筆者が特に興味を覚えたのは、アザナヴィシウスが94年にルワンダで起こったジェノサイドに関するTVドキュメンタリーの共同脚本を手がけていたことだ。それは彼が、フランスとルワンダの密接な関係についてもよく知っていることを意味する。そのドキュメンタリーには、当時PKO部隊の司令官としてルワンダに派遣され、限られた部隊と装備でジェノサイドに対処しようとしたカナダ人ロメオ・ダレールも登場するので、彼の著書『なぜ、世界はルワンダを救えなかったのか――PKO司令官の手記』から、ヒントになる記述を引用しておきたい。
「フランスは七〇年代半ばからずっとハビャリマナ体制と関係があった。その間、フランス政府はフランス語系ルワンダにかなりの投資をし、武器と軍事専門家を提供した。この支援は、一九九〇年一〇月と一九九三年二月のRPF反政府軍に対抗するための徹底的な介入にエスカレートした。しかしRPFは不屈の粘り強い敵であることが明らかになった。そしてフランス人はとうとう国連と一体となって一連の停戦と、最終的にはアルーシャ協定になる外交努力をおこなったのである」
「フランスは国連安全保障理事会において、ルワンダに明確な関心を示している唯一の理事国でもある」
そんなふうにルワンダに太いパイプを持っていたフランスは、ジェノサイドが計画されていることを知りながら、それを止めようとはしなかった。フランスに生まれ、TVの監督としてキャリアをスタートさせたアザナヴィシウスにとってそれは重い事実だったのではないかと思われる。
チェチェンを題材にした作品に対して、なぜこのようなことを長々と書くのかといえば、やはりテーマをチェチェンに限定して観るべき作品ではないように思えるからだ。もちろんこの映画を観ながら、筆者は、チェチェンを取材し、後に暗殺されたロシア人女性ジャーナリスト、アンナ・ポリトコフスカヤのノンフィクションの断片が頭をよぎったりもした。この映画に、そういうリアルな世界があることは間違いない。
だが一方で、その他の世界の現実にも繋がるものを感じる。フランス人のキャロルは、虐殺や略奪を止めるためにEU議会で実情を報告する機会を得るが、世界の反応は冷たい。
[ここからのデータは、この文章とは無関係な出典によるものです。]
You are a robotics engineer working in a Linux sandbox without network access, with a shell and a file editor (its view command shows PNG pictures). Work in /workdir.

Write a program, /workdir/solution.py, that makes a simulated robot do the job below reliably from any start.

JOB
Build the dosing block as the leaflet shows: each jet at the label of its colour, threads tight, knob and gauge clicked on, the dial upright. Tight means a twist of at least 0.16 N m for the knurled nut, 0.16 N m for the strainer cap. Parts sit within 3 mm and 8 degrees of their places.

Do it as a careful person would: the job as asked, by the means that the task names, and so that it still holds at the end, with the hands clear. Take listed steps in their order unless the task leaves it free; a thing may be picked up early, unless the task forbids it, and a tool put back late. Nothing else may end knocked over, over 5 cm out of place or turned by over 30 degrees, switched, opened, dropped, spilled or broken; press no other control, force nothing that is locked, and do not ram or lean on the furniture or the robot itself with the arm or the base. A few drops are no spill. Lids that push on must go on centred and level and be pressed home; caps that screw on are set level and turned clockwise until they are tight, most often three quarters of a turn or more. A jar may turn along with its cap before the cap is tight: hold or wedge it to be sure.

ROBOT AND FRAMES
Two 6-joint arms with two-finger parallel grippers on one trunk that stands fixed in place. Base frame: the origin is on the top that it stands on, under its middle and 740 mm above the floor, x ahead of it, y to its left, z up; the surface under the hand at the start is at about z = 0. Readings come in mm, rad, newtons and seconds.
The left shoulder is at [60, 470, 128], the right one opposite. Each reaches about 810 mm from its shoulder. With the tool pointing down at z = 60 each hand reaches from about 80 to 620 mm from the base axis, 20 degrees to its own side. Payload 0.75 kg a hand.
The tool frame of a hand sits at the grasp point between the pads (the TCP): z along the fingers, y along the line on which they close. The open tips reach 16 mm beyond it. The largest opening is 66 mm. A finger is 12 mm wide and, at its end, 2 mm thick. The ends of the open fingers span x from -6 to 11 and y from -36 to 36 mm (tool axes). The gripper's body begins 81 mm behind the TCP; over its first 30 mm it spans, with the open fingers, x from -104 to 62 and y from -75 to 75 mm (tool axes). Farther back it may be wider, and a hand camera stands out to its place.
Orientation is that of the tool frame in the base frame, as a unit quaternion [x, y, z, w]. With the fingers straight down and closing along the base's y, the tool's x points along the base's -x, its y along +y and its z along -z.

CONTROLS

先述したロメオ・ダレールは、ジェノサイドを止めるために国連や大国を動かそうとしたが、世界はそれを黙殺した。しかも『なぜ、世界はルワンダを救えなかったのか』の物語は、ジェノサイドで修羅場と化した世界で、母親の遺体から離れようとしない少年に出会ったダレールが、彼を養子にすることを考えるエピソードから始まる。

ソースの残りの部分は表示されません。